Когда они оделись в дорожное платье, их разбили на группы в двадцать – тридцать человек и повели на другой конец двора, где оковы уже лежали наготове. Оковы представляют собой длинную и крепкую цепь, к которой через промежутки в два фута припаяны другие, поперечные, цепи покороче, заканчивающиеся четырехугольным железным ошейником; открывается ошейник с помощью шарнира, находящегося в одном его углу, запирается в противоположном углу железным болтом, который заклепывают на шее каторжника на все время пути.

Разостланные на земле оковы очень напоминают рыбий скелет.

Каторжников заставили сесть прямо в грязь на залитые водой плиты и примерили им ошейники; потом два тюремных кузнеца, вооруженных переносными наковальнями, закрепили болты холодной клепкой, изо всей силы колотя по ним железным брусом.
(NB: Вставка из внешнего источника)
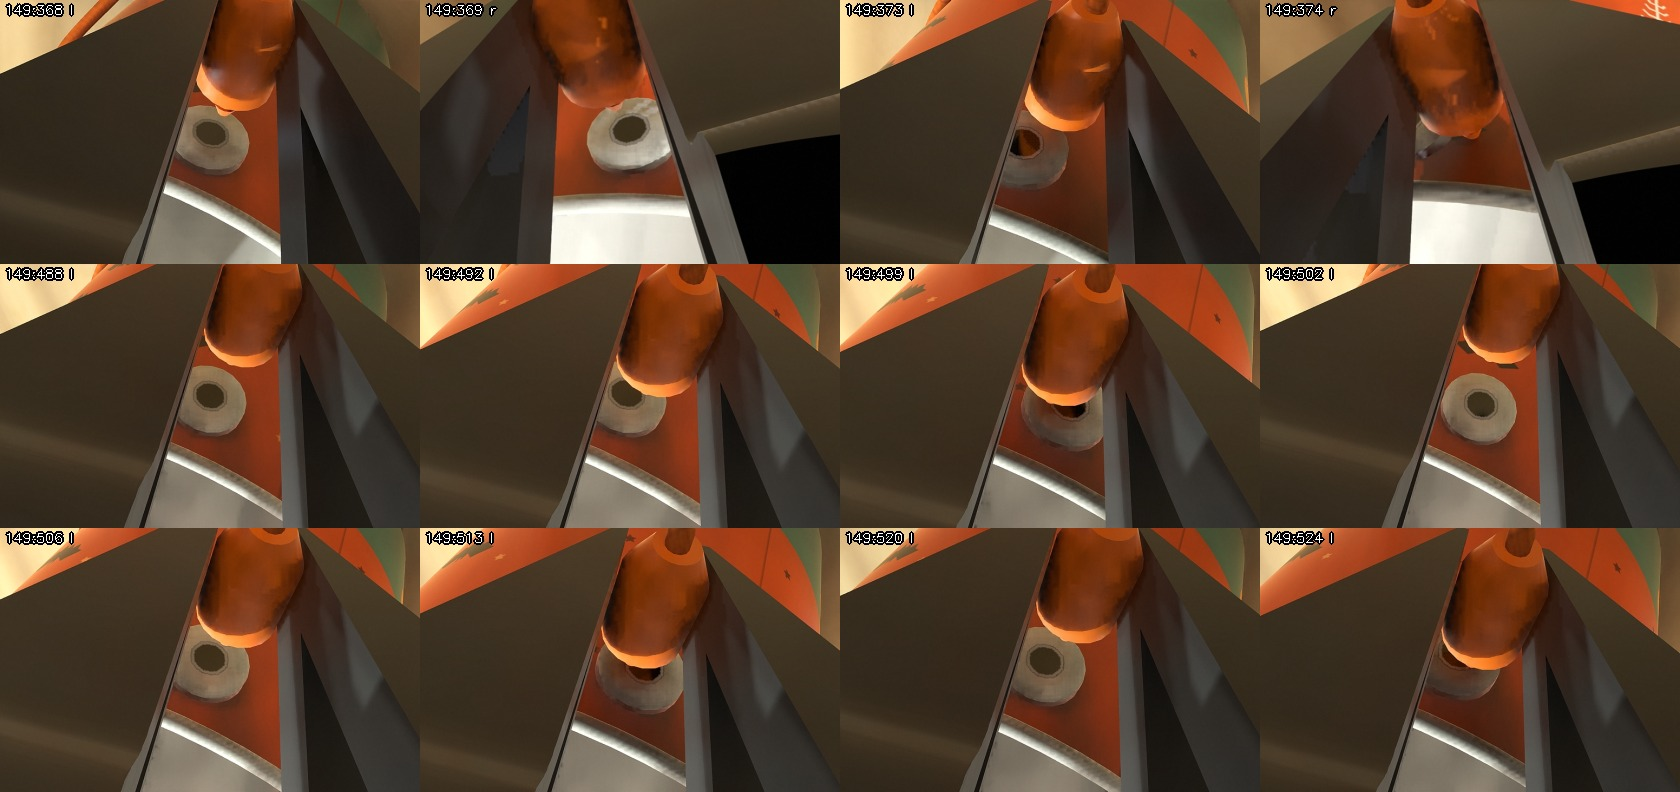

Это страшное испытание, от которого бледнеют самые отважные. При каждом ударе молота по наковальне, прижатой к спине мученика, у него отчаянно дергается подбородок: стоит ему чуть отклонить голову, и череп его расколется, точно ореховая скорлупа.

После этой операции все пали духом. Теперь слышалось только звяканье цепей да временами чей-то крик и глухой удар палкой по спине непокорного. Некоторые плакали: старики дрожали всем телом и кусали губы. Я с содроганием смотрел на страшные профили в железной оправе.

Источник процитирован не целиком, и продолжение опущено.